Searching Personalized $k$-wing in Large and Dynamic Bipartite Graphs

There are extensive studies focusing on the application scenario that all the bipartite cohesive subgraphs need to be discovered in a bipartite graph. However, we observe that, for some applications, one is interested in finding bipartite cohesive subgraphs containing a specific vertex. In this paper, we study a new query dependent bipartite cohesive subgraph search problem based on $k$-wing model, named as the personalized $k$-wing search problem. We introduce a $k$-wing equivalence relationship to summarize the edges of a bipartite graph $G$ into groups. Therefore, all the edges of $G$ are segregated into different groups, i.e. $k$-wing equivalence class, forming an efficient and wing number conserving index called EquiWing. Further, we propose a more compact version of EquiWing, EquiWing-Comp, which is achieved by integrating our proposed $k$-butterfly loose approach and discovered hierarchy properties.
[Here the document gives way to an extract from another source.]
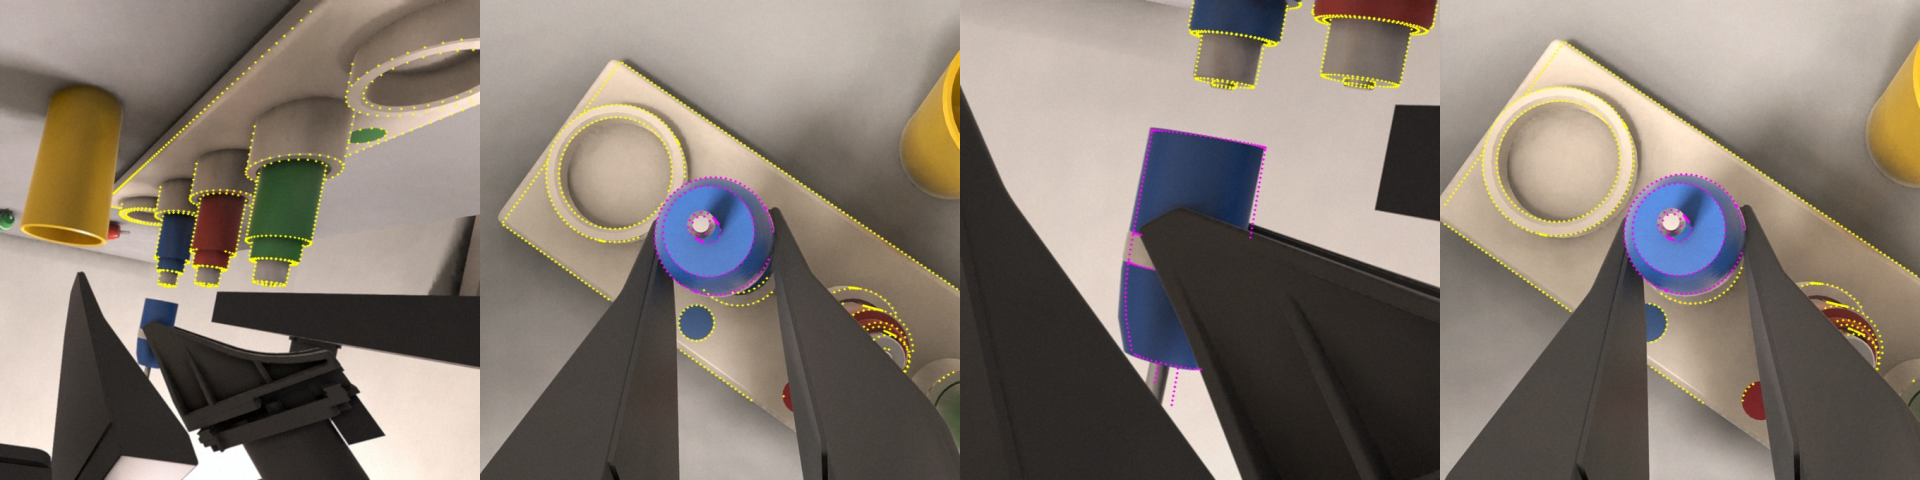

These indices are used to expedite the personalized $k$-wing search with a non-repetitive access to $G$, which leads to linear algorithms for searching the personalized $k$-wing. Moreover, we conduct a thorough study on the maintenance of the proposed indices for evolving bipartite graphs. We discover novel properties that help us localize the scope of the maintenance at a low cost. By exploiting the discoveries, we propose novel algorithms for maintaining the two indices, which substantially reduces the cost of maintenance. We perform extensive experimental studies in real, large-scale graphs to validate the efficiency and effectiveness of EquiWing and EquiWing-Comp compared to the baseline.